A sensation upon original publication, it is now by far the best-selling of Zola's novels, both in France and internationally. A number of modern translations are currently in print and widely available.

==English translations==
===Expurgated===
1. 1885: Carlynne Belford (Clarke & Co.)
2. 1886: Albert Vandam (Vizetelly & Co.)

===Unexpurgated===
1. 1894: Dr.
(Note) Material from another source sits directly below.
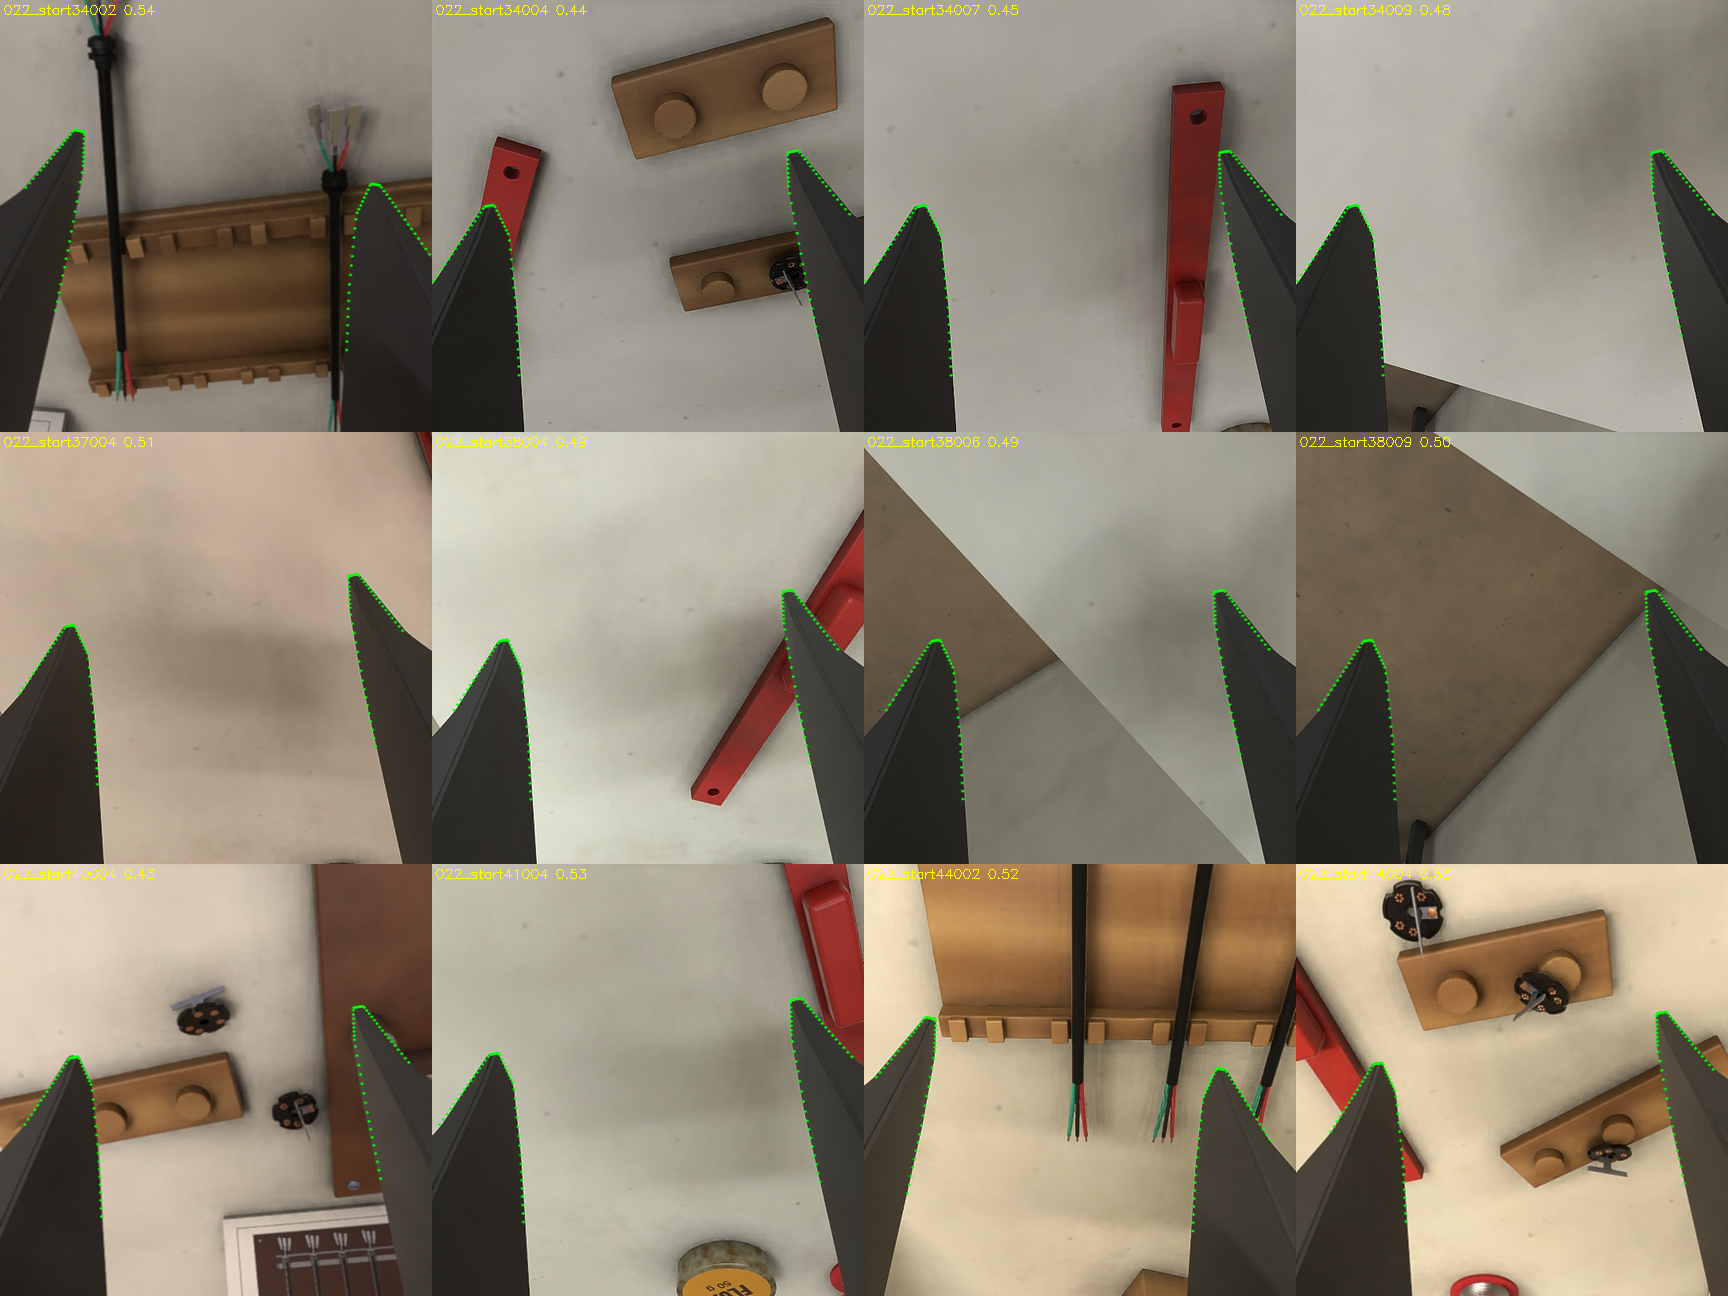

Henry Havelock Ellis and Edith Ellis (Lutetian Society)
2. 1954: Leonard W. Tancock (Penguin Books)
3. 1962: Willard Ropes Trask (Bantam Books)
4. 1970: Stanley Hochman and Eleanor Hochman (New American Library)
5. 1993: Peter Collier (Oxford University Press)
6. 1996: Dr. Henry Havelock Ellis and Edith Ellis, revised by David Baguley (Everyman's Library)
7. 2004: Roger Pearson (Penguin Books)
8. 2011: Raymond N. MacKenzie (Hackett Publishing)

==Adaptations==
The novel has been filmed a number of times, including:
- The Strike (1904), directed by Ferdinand Zecca.
- Au Pays Noir, (1905), directed by Ferdinand Zecca and Lucien Nonguet.
- Germinal (1913), directed by Albert Capellani, starring Henry Krauss
- Germinal (1963), directed by Yves Allégret, starring Jean Sorel, Berthe Granval, Claude Brasseur and Bernard Blier.
- Germinal (1970), a BBC five-part serial with Mark Jones and Rosemary Leach
- Germinal (1993), a large-scale production directed by Claude Berri and starring Gérard Depardieu and Miou-Miou, at that time the most expensive feature film ever made in France. Much of Berri's film was shot on location in the Lens and Valenciennes regions of northern France, and the extensive unemployment and poverty the cast and crew still witnessed there led to the formation of a society, "Germinal l'association", headed by Depardieu, to alleviate the suffering caused by crippling unemployment in the départements comprising the region of Nord-Pas-de-Calais.
- Germinal (2021), a six-episode series for France 2 directed by David Hourrègue, starring Luis Peres, Alix Poisson, and Guillaume de Tonquédec.

==Tributes==
- Les Enfants de Germinal. (The children of Germinal). - text by Cavanna, images by Robert Doisneau. Hoëbeke Editions. Paris. 1993
- KFC Germinal Ekeren, a Belgian football club took its name after the novel.
- Disco Elysium, (2019) is a Role Playing Video Game featuring a dispute and unsolved murder between the stevedoring Labor movement and the private company who works with them. The creators, ZA/UM, have cited Germinal as a source of major inspiration. This game won the 2019 BAFTA game awards for best narrative, soundtrack, and debut game from a company.